The quest to decipher how the body’s cells sense touch

The discovery of Piezo2 and a related protein, Piezo1, was a high point in a decades-long search for the mechanisms that control the sense of touch. The Piezos are ion channels — gates in the cell membrane that allow ions to pass through — that are sensitive to tension. “We’ve learned a lot about how cells communicate, and it’s almost always been about chemical signalling,” says Ardem Patapoutian, a molecular neurobiologist at Scripps Research in La Jolla, California, whose group identified the Piezos. “What we’re realizing now is that mechanical sensation, this physical force, is also a signalling mechanism, and very little is known about it.”

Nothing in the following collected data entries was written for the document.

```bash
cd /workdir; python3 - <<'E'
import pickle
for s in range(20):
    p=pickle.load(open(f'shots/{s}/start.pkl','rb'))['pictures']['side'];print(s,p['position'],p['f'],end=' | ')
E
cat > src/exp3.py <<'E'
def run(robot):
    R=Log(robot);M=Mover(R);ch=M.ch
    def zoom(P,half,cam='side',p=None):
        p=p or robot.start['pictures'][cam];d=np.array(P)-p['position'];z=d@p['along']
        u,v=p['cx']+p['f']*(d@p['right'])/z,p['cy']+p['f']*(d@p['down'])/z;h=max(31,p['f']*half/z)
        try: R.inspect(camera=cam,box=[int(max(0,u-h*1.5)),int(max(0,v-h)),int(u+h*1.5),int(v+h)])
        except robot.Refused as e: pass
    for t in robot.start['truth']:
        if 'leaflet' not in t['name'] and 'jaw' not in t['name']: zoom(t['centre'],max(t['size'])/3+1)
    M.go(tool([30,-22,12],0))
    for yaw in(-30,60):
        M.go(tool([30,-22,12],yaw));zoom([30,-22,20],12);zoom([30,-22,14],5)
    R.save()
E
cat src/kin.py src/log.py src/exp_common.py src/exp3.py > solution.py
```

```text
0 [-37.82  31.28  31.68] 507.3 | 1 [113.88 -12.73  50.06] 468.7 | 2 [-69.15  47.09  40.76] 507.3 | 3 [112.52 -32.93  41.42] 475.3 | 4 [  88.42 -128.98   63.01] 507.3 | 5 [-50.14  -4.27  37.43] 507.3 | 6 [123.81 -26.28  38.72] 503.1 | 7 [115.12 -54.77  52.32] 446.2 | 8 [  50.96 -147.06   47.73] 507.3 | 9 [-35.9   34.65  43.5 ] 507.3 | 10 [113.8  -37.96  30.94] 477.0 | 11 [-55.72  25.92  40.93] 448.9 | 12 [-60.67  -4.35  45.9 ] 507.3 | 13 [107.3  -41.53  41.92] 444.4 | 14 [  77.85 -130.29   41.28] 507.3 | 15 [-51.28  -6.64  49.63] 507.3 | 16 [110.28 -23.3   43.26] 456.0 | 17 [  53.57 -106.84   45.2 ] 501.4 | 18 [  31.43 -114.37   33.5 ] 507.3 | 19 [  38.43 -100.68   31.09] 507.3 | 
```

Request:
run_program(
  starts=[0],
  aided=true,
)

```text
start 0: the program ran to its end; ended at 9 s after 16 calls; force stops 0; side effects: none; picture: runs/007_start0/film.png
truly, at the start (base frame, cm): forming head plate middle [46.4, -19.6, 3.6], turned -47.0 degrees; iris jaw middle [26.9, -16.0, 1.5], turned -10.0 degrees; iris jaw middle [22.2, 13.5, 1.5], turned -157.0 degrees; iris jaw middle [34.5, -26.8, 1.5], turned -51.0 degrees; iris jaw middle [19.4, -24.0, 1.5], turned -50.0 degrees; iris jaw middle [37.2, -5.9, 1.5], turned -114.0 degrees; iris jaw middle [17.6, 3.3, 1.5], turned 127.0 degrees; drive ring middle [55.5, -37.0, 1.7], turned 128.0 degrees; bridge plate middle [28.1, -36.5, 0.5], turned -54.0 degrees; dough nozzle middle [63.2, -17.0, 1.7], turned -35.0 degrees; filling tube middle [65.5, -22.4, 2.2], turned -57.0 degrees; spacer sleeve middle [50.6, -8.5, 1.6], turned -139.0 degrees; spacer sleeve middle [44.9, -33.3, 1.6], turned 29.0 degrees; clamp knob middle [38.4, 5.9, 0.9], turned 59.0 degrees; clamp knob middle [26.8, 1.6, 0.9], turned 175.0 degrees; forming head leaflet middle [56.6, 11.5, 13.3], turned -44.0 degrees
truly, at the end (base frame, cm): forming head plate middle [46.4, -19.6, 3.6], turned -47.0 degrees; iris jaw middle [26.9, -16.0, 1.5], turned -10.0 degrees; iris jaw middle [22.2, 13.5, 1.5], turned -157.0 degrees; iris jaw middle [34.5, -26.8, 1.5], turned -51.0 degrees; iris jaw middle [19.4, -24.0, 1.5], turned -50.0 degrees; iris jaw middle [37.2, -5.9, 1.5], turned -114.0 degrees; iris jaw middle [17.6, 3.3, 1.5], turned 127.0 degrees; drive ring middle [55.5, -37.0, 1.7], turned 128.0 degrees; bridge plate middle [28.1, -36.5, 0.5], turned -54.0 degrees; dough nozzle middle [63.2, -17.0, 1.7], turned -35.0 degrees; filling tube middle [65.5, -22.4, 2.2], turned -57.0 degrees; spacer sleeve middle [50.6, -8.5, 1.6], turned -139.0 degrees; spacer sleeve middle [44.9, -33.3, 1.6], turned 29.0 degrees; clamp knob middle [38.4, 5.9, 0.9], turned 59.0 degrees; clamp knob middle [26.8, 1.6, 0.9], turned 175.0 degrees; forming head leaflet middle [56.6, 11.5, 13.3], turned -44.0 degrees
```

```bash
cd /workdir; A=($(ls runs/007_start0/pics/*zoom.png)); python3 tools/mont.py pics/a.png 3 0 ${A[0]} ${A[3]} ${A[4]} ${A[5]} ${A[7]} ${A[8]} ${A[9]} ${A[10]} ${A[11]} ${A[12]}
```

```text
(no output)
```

Patapoutian’s team, meanwhile, is looking for entirely new channel families. In 2018, he, Murthy and Scripps structural biologist Andrew Ward reported what they think could be the largest group of mechanically activated channels. They knew of a protein family that helps plants to sense osmotic pressure — the OSCA proteins — and reasoned that they might sense force more generally. In human kidney cells, OSCAs did indeed respond to Murthy’s stretching of the cell membrane14.

The channels discovered so far cannot explain all instances of cellular mechano-sensitivity, says Murthy, now a biophysicist and neuroscientist at Oregon Health & Science University in Portland. More mechanosensors must be out there. And those sensors probably have more jobs than are known today, says Patapoutian. “We’ve just barely scraped the surface.”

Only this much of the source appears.